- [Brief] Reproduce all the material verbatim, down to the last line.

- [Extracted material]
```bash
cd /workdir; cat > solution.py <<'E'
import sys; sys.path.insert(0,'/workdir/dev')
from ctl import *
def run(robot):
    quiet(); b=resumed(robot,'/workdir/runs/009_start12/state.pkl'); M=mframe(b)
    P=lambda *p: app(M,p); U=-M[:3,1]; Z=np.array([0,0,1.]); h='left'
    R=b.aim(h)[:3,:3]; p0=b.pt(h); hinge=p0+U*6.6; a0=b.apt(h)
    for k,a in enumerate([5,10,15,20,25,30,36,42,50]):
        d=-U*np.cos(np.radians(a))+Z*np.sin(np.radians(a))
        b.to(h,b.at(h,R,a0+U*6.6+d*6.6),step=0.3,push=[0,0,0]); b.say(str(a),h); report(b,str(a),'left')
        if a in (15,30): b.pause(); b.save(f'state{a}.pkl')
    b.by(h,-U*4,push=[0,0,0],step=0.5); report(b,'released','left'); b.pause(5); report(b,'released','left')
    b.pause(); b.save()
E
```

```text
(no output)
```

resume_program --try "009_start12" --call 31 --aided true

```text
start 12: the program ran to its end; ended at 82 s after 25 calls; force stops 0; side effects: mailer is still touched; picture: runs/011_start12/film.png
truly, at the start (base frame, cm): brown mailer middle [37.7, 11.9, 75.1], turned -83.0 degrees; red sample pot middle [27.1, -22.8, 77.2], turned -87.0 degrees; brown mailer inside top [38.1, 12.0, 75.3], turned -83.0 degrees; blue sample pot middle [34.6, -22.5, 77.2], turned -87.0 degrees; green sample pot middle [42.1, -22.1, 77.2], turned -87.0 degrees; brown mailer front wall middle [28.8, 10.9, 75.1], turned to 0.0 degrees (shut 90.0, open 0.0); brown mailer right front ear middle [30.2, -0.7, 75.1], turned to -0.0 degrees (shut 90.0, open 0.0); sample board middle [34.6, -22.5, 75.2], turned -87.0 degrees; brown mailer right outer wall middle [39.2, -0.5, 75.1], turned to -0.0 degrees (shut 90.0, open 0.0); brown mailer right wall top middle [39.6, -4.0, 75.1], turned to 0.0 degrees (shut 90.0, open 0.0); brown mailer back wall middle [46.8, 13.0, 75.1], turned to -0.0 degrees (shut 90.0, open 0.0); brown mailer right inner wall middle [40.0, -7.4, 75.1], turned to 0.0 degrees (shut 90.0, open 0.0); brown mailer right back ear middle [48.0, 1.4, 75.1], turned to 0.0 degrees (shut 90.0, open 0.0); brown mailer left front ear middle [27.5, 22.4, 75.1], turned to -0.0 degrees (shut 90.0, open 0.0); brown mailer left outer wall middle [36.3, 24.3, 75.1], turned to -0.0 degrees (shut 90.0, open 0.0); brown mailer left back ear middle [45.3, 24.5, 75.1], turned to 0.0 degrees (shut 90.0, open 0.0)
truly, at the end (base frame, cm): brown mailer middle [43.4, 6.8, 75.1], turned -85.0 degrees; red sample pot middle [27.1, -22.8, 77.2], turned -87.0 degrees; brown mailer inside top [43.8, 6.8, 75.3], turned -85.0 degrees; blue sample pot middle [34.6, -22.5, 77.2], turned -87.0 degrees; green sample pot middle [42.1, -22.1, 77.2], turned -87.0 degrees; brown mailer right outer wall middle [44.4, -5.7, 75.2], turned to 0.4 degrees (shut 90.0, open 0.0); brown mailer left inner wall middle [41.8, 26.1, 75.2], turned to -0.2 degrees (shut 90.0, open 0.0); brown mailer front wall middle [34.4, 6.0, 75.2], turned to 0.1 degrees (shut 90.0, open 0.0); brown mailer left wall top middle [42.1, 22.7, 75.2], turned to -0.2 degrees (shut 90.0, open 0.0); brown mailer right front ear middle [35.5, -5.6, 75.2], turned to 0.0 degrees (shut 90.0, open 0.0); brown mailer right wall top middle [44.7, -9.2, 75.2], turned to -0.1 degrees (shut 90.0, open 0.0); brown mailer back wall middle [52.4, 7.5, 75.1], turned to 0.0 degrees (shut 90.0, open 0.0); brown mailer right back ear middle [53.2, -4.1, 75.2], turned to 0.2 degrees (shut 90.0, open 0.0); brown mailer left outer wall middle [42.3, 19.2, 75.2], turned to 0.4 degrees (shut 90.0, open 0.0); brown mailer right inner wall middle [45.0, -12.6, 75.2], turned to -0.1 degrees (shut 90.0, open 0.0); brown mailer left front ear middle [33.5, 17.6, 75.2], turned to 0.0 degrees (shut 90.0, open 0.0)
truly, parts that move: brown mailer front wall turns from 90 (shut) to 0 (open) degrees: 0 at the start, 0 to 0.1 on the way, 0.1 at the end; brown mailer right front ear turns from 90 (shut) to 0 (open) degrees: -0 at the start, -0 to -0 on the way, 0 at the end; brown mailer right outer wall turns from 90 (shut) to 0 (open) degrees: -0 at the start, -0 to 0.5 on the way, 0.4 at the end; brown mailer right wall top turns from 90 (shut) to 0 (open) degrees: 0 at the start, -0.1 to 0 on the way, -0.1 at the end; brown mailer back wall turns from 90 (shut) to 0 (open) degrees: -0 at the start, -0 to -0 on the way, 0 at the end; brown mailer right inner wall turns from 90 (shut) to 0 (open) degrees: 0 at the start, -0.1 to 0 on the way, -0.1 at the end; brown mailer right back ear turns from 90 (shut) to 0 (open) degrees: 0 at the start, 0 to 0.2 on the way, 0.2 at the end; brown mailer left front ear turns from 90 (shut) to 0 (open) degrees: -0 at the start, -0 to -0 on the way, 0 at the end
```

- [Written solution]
```bash
cd /workdir; cat > solution.py <<'E'
import sys; sys.path.insert(0,'/workdir/dev')
from ctl import *
def run(robot):
    quiet(); b=resumed(robot,'/workdir/runs/009_start12/state.pkl'); M=mframe(b)
    P=lambda *p: app(M,p); U=-M[:3,1]; Z=np.array([0,0,1.]); h='left'
    R=b.aim(h)[:3,:3]; p0=b.pt(h); hinge=p0+U*6.6; a0=b.apt(h)
    for k,a in enumerate([5,10,15,20,25,30,36,42,50]):
        d=-U*np.cos(np.radians(a))+Z*np.sin(np.radians(a))
        b.to(h,b.at(h,R,a0+U*6.6+d*6.6),step=0.3,push=[0,0,0]); b.say(str(a),h); report(b,str(a),'left')
        if a in (15,30): b.pause(); b.save(f'state{a}.pkl')
    b.by(h,-U*4,push=[0,0,0],step=0.5); report(b,'released','left'); b.pause(5); report(b,'released','left')
    b.pause(); b.save()
E
```

```text
(no output)
```

resume_program --try "009_start12" --call 31 --aided true

```text
start 12: the program ran to its end; ended at 82 s after 25 calls; force stops 0; side effects: mailer is still touched; picture: runs/011_start12/film.png
truly, at the start (base frame, cm): brown mailer middle [37.7, 11.9, 75.1], turned -83.0 degrees; red sample pot middle [27.1, -22.8, 77.2], turned -87.0 degrees; brown mailer inside top [38.1, 12.0, 75.3], turned -83.0 degrees; blue sample pot middle [34.6, -22.5, 77.2], turned -87.0 degrees; green sample pot middle [42.1, -22.1, 77.2], turned -87.0 degrees; brown mailer front wall middle [28.8, 10.9, 75.1], turned to 0.0 degrees (shut 90.0, open 0.0); brown mailer right front ear middle [30.2, -0.7, 75.1], turned to -0.0 degrees (shut 90.0, open 0.0); sample board middle [34.6, -22.5, 75.2], turned -87.0 degrees; brown mailer right outer wall middle [39.2, -0.5, 75.1], turned to -0.0 degrees (shut 90.0, open 0.0); brown mailer right wall top middle [39.6, -4.0, 75.1], turned to 0.0 degrees (shut 90.0, open 0.0); brown mailer back wall middle [46.8, 13.0, 75.1], turned to -0.0 degrees (shut 90.0, open 0.0); brown mailer right inner wall middle [40.0, -7.4, 75.1], turned to 0.0 degrees (shut 90.0, open 0.0); brown mailer right back ear middle [48.0, 1.4, 75.1], turned to 0.0 degrees (shut 90.0, open 0.0); brown mailer left front ear middle [27.5, 22.4, 75.1], turned to -0.0 degrees (shut 90.0, open 0.0); brown mailer left outer wall middle [36.3, 24.3, 75.1], turned to -0.0 degrees (shut 90.0, open 0.0); brown mailer left back ear middle [45.3, 24.5, 75.1], turned to 0.0 degrees (shut 90.0, open 0.0)
truly, at the end (base frame, cm): brown mailer middle [43.4, 6.8, 75.1], turned -85.0 degrees; red sample pot middle [27.1, -22.8, 77.2], turned -87.0 degrees; brown mailer inside top [43.8, 6.8, 75.3], turned -85.0 degrees; blue sample pot middle [34.6, -22.5, 77.2], turned -87.0 degrees; green sample pot middle [42.1, -22.1, 77.2], turned -87.0 degrees; brown mailer right outer wall middle [44.4, -5.7, 75.2], turned to 0.4 degrees (shut 90.0, open 0.0); brown mailer left inner wall middle [41.8, 26.1, 75.2], turned to -0.2 degrees (shut 90.0, open 0.0); brown mailer front wall middle [34.4, 6.0, 75.2], turned to 0.1 degrees (shut 90.0, open 0.0); brown mailer left wall top middle [42.1, 22.7, 75.2], turned to -0.2 degrees (shut 90.0, open 0.0); brown mailer right front ear middle [35.5, -5.6, 75.2], turned to 0.0 degrees (shut 90.0, open 0.0); brown mailer right wall top middle [44.7, -9.2, 75.2], turned to -0.1 degrees (shut 90.0, open 0.0); brown mailer back wall middle [52.4, 7.5, 75.1], turned to 0.0 degrees (shut 90.0, open 0.0); brown mailer right back ear middle [53.2, -4.1, 75.2], turned to 0.2 degrees (shut 90.0, open 0.0); brown mailer left outer wall middle [42.3, 19.2, 75.2], turned to 0.4 degrees (shut 90.0, open 0.0); brown mailer right inner wall middle [45.0, -12.6, 75.2], turned to -0.1 degrees (shut 90.0, open 0.0); brown mailer left front ear middle [33.5, 17.6, 75.2], turned to 0.0 degrees (shut 90.0, open 0.0)
truly, parts that move: brown mailer front wall turns from 90 (shut) to 0 (open) degrees: 0 at the start, 0 to 0.1 on the way, 0.1 at the end; brown mailer right front ear turns from 90 (shut) to 0 (open) degrees: -0 at the start, -0 to -0 on the way, 0 at the end; brown mailer right outer wall turns from 90 (shut) to 0 (open) degrees: -0 at the start, -0 to 0.5 on the way, 0.4 at the end; brown mailer right wall top turns from 90 (shut) to 0 (open) degrees: 0 at the start, -0.1 to 0 on the way, -0.1 at the end; brown mailer back wall turns from 90 (shut) to 0 (open) degrees: -0 at the start, -0 to -0 on the way, 0 at the end; brown mailer right inner wall turns from 90 (shut) to 0 (open) degrees: 0 at the start, -0.1 to 0 on the way, -0.1 at the end; brown mailer right back ear turns from 90 (shut) to 0 (open) degrees: 0 at the start, 0 to 0.2 on the way, 0.2 at the end; brown mailer left front ear turns from 90 (shut) to 0 (open) degrees: -0 at the start, -0 to -0 on the way, 0 at the end
```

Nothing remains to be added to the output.